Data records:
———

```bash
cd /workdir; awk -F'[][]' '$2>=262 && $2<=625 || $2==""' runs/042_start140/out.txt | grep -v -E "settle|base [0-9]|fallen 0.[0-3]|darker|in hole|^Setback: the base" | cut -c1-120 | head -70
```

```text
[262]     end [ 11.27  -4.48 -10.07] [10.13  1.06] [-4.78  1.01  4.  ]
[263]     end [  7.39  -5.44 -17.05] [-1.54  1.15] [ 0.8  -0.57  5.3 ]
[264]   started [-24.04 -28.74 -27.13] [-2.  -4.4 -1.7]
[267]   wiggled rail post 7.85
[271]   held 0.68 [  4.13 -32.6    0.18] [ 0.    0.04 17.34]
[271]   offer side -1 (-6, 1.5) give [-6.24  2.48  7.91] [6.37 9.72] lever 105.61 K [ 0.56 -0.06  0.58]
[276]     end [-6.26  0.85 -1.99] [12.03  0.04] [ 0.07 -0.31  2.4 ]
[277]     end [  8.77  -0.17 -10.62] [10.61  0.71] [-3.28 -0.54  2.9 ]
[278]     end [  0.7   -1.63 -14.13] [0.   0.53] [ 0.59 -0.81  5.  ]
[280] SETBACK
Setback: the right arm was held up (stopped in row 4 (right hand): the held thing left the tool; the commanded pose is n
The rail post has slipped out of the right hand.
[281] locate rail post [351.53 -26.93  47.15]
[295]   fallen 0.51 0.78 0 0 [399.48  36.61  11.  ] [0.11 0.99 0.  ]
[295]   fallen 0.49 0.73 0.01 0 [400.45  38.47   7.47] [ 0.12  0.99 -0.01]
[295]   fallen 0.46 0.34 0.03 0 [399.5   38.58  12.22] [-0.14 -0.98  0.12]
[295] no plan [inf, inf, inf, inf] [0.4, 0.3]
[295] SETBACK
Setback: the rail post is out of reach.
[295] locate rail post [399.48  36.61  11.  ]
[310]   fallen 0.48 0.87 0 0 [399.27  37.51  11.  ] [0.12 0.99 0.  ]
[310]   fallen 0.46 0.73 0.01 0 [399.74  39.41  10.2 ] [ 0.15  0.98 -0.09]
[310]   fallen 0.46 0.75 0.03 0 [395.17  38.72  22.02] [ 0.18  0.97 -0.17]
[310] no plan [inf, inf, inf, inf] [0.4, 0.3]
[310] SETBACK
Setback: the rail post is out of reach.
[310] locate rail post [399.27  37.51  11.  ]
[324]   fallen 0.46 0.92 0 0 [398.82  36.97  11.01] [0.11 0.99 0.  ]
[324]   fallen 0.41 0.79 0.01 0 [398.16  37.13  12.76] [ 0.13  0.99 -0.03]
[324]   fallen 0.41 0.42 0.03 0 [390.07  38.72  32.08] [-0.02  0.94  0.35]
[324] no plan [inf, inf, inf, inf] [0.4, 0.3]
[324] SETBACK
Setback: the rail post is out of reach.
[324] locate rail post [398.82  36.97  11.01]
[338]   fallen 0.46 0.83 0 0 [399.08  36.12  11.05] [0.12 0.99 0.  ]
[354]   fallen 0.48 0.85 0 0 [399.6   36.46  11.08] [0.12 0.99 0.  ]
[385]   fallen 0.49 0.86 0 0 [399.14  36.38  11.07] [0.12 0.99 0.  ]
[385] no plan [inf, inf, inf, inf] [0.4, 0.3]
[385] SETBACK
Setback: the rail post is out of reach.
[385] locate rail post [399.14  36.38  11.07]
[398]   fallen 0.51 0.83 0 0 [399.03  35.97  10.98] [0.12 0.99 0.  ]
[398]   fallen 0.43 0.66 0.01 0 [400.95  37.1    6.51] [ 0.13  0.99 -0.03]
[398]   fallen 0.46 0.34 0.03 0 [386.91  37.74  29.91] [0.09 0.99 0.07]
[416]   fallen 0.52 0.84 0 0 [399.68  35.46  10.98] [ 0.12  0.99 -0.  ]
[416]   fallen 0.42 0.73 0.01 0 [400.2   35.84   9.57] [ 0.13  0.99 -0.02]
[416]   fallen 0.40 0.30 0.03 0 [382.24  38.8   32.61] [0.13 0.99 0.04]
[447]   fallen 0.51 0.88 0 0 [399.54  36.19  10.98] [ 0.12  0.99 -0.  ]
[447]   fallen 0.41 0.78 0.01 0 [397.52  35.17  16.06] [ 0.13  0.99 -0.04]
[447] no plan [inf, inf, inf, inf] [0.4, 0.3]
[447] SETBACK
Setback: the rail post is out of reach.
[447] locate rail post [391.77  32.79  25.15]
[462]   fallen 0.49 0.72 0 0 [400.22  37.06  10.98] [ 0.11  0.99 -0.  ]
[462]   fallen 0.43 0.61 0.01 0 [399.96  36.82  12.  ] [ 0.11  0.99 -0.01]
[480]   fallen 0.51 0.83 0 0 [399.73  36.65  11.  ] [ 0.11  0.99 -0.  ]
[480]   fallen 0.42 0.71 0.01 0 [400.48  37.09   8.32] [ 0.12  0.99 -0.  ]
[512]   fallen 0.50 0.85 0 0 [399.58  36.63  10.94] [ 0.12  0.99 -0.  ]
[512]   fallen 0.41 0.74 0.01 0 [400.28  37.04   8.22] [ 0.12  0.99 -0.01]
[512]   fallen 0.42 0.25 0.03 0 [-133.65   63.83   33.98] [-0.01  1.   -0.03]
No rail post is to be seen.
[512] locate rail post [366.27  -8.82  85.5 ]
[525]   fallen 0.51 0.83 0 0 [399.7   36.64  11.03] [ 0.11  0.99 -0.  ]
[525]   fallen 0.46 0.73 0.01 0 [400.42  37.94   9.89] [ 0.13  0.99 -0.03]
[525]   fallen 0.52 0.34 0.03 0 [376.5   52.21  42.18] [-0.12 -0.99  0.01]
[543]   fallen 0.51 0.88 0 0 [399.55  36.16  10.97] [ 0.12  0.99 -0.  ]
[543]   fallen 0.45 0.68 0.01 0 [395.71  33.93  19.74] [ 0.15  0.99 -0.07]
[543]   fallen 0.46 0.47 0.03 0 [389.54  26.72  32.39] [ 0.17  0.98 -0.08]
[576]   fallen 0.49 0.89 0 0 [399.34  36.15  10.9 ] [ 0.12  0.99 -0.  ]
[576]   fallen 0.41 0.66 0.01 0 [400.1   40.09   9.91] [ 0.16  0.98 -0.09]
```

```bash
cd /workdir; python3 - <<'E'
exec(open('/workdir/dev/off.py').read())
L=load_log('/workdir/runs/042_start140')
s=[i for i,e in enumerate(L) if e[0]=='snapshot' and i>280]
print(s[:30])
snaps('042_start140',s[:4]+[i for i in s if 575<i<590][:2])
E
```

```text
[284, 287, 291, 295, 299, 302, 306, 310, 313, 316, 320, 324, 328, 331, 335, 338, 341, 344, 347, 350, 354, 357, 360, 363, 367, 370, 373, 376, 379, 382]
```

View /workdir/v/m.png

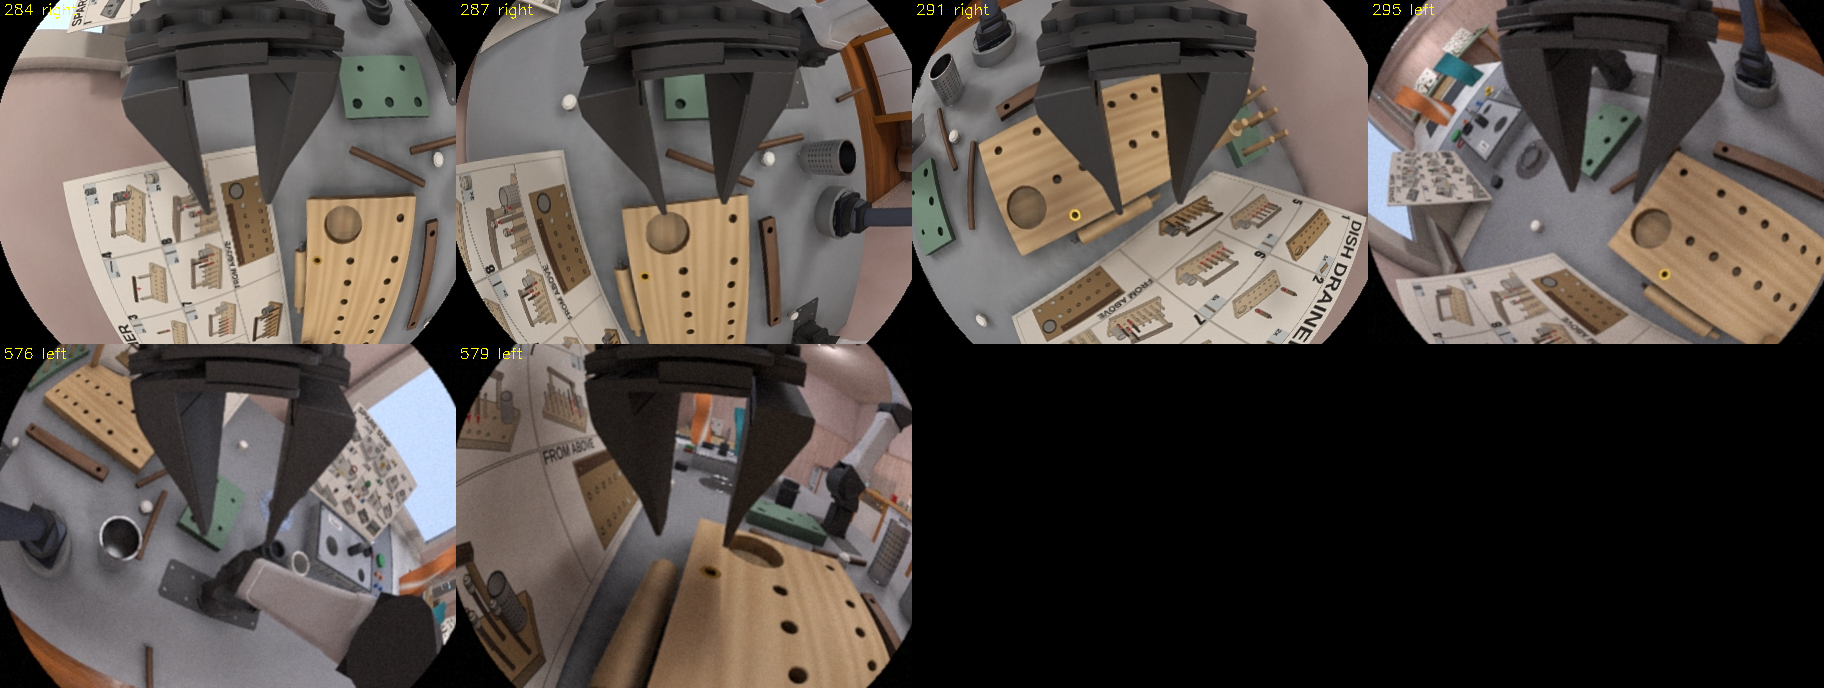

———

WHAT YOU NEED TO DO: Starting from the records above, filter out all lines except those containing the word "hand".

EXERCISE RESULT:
Setback: the right arm was held up (stopped in row 4 (right hand): the held thing left the tool; the commanded pose is n
The rail post has slipped out of the right hand.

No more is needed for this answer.